Ou seja, ainda que não se adote a conclusão de revogação da Lei de Improbidade, transportando este raciocínio da prisão de depositário infiel para a hipótese aqui tratada, podemos, no mínimo, afirmar que a Lei de Improbidade Administrativa — que veio regular a previsão constitucional de suspensão de direitos políticos por ato de improbidade — encontra-se com sua eficácia paralisada.

De toda a forma, em qualquer um dos cenários, a simples existência da previsão constitucional prevendo que: “os atos de improbidade administrativa importarão a suspensão dos direitos políticos, a perda da função pública, a indisponibilidade dos bens e o ressarcimento ao erário, na forma e gradação previstas em lei, sem prejuízo da ação penal cabível”, não será suficiente para a produção de qualquer efeito concreto, pois, como visto, esta regra não é autoaplicável.

É importante ressaltar que tal interpretação busca o fortalecimento dos direitos políticos cujo exercício efetivo, tal qual decidiu a CIDH, “constitui um fim em si mesmo e, por sua vez, um meio fundamental que as sociedades democráticas têm para garantir os demais direitos humanos previstos na Convenção”[3].

Tal entendimento, também, não significa a “vitória da corrupção e da impunidade”, mas escancara a necessidade do Brasil atualizar-se legislativamente, nos termos do Capítulo III, da Convenção das Nações Unidas contra a Corrupção — instrumento do qual o Brasil é signatário e foi promulgado pelo Decreto Presidencial 5.687/2006. E o Brasil já vem realizando essa tarefa ao promulgar, entre outras normas, a Lei 12.846/13, que estabelece a responsabilidade objetiva, administrativa e civil, de pessoas jurídicas pela prática de atos contra a administração pública, nacional ou estrangeira (conhecida como a lei anticorrupção brasileira).

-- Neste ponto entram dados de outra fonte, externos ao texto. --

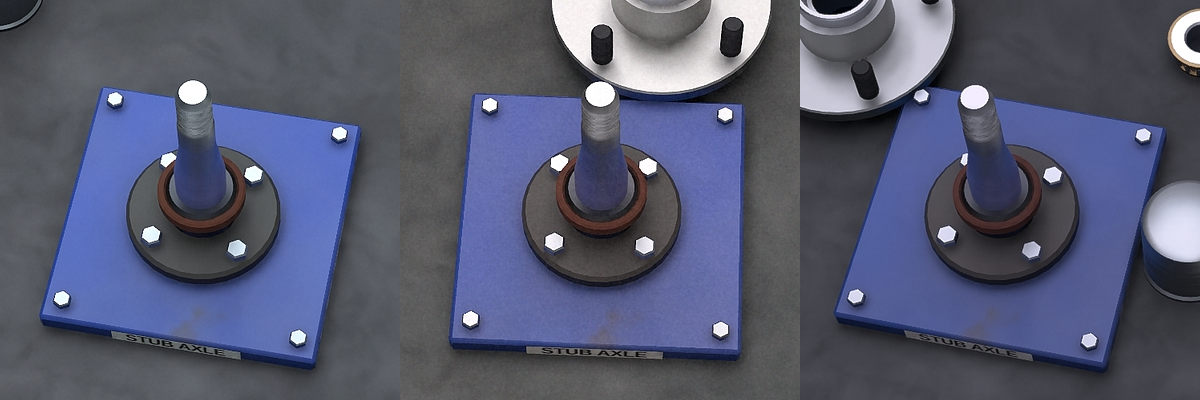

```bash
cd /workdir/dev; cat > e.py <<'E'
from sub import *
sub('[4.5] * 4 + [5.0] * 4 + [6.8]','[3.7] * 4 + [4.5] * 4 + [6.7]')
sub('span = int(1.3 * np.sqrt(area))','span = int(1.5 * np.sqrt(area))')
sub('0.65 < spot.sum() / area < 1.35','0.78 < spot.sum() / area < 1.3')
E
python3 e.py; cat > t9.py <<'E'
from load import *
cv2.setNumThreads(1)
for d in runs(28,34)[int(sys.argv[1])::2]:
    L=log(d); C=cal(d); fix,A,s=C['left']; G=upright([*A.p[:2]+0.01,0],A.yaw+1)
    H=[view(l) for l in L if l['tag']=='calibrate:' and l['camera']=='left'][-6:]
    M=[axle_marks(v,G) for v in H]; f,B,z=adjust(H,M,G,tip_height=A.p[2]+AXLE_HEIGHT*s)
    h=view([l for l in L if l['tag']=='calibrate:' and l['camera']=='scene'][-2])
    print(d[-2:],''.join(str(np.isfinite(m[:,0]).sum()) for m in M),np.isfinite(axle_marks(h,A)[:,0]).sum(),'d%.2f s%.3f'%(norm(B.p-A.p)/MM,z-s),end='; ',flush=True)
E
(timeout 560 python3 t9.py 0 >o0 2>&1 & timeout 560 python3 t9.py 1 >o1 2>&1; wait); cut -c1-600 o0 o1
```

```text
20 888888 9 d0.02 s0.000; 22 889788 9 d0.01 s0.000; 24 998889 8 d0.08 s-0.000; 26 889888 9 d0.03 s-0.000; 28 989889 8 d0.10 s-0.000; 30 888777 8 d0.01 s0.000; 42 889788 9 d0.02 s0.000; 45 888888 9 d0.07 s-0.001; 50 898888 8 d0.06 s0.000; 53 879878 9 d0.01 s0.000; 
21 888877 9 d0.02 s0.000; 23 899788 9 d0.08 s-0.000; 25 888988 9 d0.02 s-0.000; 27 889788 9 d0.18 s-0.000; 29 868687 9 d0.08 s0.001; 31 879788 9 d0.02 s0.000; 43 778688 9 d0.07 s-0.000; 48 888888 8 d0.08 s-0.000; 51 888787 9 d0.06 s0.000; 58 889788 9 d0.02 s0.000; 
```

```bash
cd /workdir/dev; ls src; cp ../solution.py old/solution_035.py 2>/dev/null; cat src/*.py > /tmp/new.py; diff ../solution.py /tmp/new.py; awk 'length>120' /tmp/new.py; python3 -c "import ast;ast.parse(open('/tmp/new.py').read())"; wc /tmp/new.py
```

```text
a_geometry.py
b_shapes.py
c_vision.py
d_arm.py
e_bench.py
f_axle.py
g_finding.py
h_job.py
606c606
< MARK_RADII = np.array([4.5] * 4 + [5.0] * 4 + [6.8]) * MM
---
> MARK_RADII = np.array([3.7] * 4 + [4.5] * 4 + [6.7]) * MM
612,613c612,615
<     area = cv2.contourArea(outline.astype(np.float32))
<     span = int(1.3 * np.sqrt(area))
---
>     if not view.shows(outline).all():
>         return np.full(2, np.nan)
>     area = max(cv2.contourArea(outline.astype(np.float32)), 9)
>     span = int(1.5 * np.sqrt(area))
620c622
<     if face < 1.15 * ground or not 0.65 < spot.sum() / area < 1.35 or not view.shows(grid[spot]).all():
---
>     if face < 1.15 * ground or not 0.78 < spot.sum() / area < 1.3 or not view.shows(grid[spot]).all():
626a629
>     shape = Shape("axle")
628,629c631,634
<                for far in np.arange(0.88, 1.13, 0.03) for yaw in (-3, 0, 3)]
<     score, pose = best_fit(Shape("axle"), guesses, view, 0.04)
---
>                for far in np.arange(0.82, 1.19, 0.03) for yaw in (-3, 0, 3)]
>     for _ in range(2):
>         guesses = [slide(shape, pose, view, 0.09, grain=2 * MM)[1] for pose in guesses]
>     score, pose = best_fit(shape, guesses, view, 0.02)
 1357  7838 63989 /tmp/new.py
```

Vale destacar por fim que os pontos aqui expostos somente nos levam a conclusão de que a suspensão de direitos políticos não poderá se dar em ações civis por improbidade administrativa, não afetando, por outro lado, a aplicação de qualquer uma das outras importantes e graves sanções previstas na mesma lei.


[1] Trecho do voto proferido pelo Juiz Eduardo Vio Grossi no Caso López Mendoza vs. Venezuela, CIDH, 2011.

[2] “Sendo assim, o art. 37, §4º, da Constituição Federal não dispunha de força pra, isoladamente, incidir sobre o suporte fático, transformando em um fato jurídico. Par isso, era preciso a edição de uma lei ordinária que complementasse, que estipulasse a forma e a gradação pela qual os atos atentatórios à probidade administrativa receberiam consequente normativo da suspensão dos diretos políticos, da perda função pública, de indisponibilidade dos bens e do ressarcimento ao erário” (STJ, REsp 1.29.12 /GO).

[3] Cfr. López Mendoza vs. Venezuela, § 108, CIDH, 2011.